Alpha Condé est un président qui concentre beaucoup, contrôle tout, et n’a confiance qu’en lui même.
Pourtant, le bilan politique de cette première session, marquée entre autres épisodes par l’attaque de la résidence présidentielle, oeuvre d’un commando dont l’identité, les motivations et les commanditaires demeurent flous, est lui plutôt décevant. L’absence d’un minimum de confiance entre une opposition dont les leaders se surveillent mutuellement et un chef d’État dont l’ego n’est pas mince s’est traduite jusqu’ici par l’incapacité à organiser dans le consensus des élections législatives, clé essentielle d’un apaisement susceptible d’attirer les investisseurs étrangers et la pleine coopération de l’Union européenne. Se tiendront-elles le 8 juillet, comme l’indique la Commission électorale indépendante ? Et, dans ce cas, déboucheront-elles sur une majorité de la coalition au pouvoir ou sur une cohabitation à hauts risques ? Rien n’est encore sûr.

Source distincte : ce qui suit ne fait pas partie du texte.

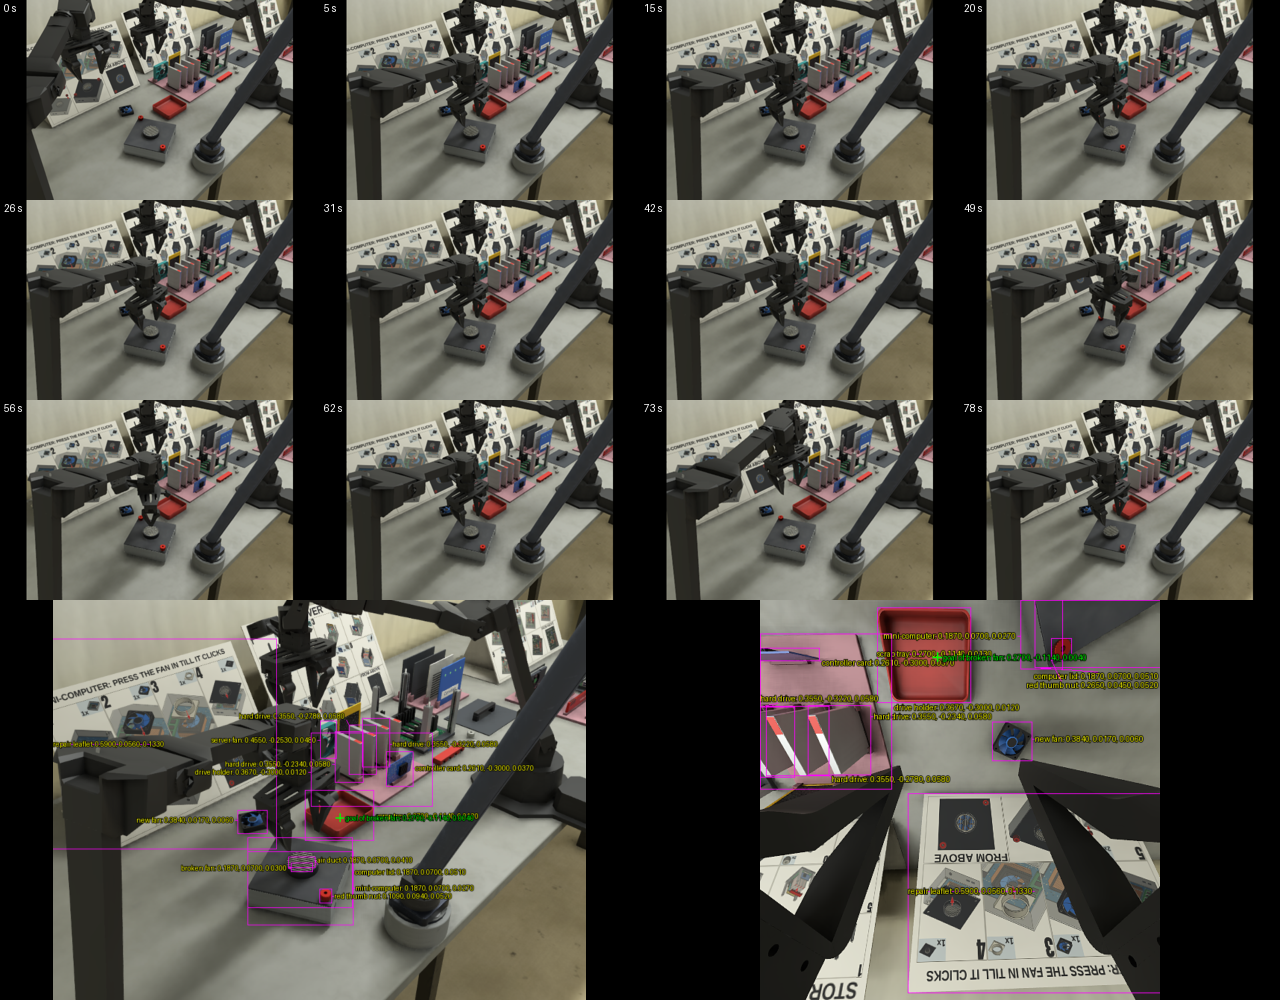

Ce qui l’est, par contre, c’est que les quinze mois écoulés auront permis de voir à l’oeuvre un opposant au pouvoir, avec ce que cet exercice inédit pour la Guinée comporte de surprises et d’aléas. Plus que jamais, Alpha Condé est un président qui concentre beaucoup, contrôle tout, délègue peu et n’accorde sa confiance qu’à lui-même. On peut le comprendre : la survie de son parti et l’issue de son combat, quand il était dans l’opposition, furent à ce prix, et la dépréciation des valeurs, l’effondrement moral étaient tels lorsqu’il a accédé au pouvoir qu’il était très difficile de trouver des cadres intègres, compétents et patriotes sur lesquels s’appuyer. Mais en attendant le « Guinéen nouveau », il faut bien faire avec le Guinéen d’aujourd’hui. Contrairement à beaucoup de ses pairs, Condé ne s’économise pas, ce qui en soi mérite qu’on le relève. Attention toutefois à l’infarctus du pouvoir !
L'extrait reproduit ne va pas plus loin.